Vers une E-justice ou la signature électronique des décisions de justice

Le décret n° 2012-1515 portant diverses dispositions relatives à la procédure civile et à l’organisation judiciaire dispose de la signature électronique des décisions de justice.

Le 28 décembre 2012, le décret n° 2012-1515 portant diverses dispositions relatives à la procédure civile et à l’organisation judiciaire a été pris par le Premier ministre Jean-Marc Ayrault et la garde des sceaux et ministre de la justice Christine Taubira.

L’article 7 de ce décret modifie l’article 456 du Code de procédure civile qui dispose que  « Le jugement peut être établit sur support papier ou électronique. […] Lorsque le jugement est établit sur support électronique, les procédés utilisés doivent en garantir l’intégrité et la conservation. Le jugement établit sur support électronique est signé au moyen d’un procédé de signature électronique sécurisée répondant aux exigences du décret n°2001-271 du 30 mars 2001 pris pour l’application de l’article 1316-4 du code civil » (sur la signature des actes juridiques) , « et relatif à la signature électronique ».
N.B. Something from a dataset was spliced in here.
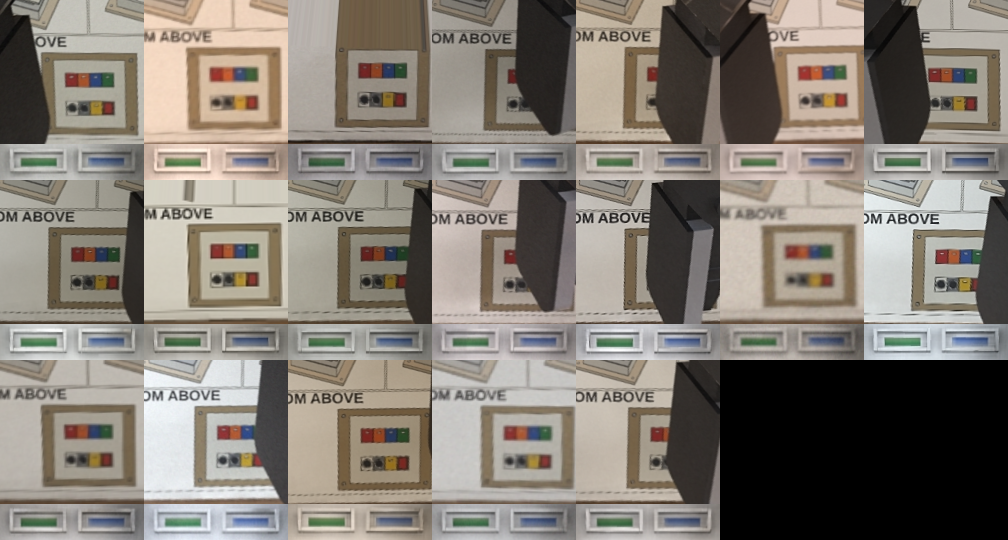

Désormais, le jugement pourra donc être établi sur support papier ou électronique suivant les dispositions du décret de 2001 relatif à la signature électronique. Ce procédé est entré en vigueur au jour de la publication du décret et dans les conditions fixées par arrêté ministériel au plan des modalités d’application du dispositif.
Ce décret soutient l’ajustement de la procédure civile au développement de l’internet, et i
l est manifeste que ce dispositif participera à une amélioration des techniques de conservation des dossiers.

Ce décret participera bien évidemment à l’accélération des procédures ainsi qu’à leur simplification, et vient s’inscrire dans les récentes évolutions du RPVA (Réseau virtuel privé des avocats) qui vise à se substituer aux procédures physiques.

C’est par exemple le cas depuis un arrêté du 20 décembre 2012 pour les actes de procédure effectués par les avocats et les magistrats dans les procédures avec représentation obligatoire devant les Cours d’Appel, ainsi que les démarches au greffe de la Cour concernant les déclarations d’appel et les conclusions du ministère public, qui doivent être remis par voie électronique depuis le 1er janvier 2013, et plus généralement les conclusions échangées électroniquement entre avocats.
La décision de procéder à la signature des décisions de justice par voie électronique est une évolution majeure du droit et une adaptation tant attendue des professionnels du droit aux nouvelles technologies.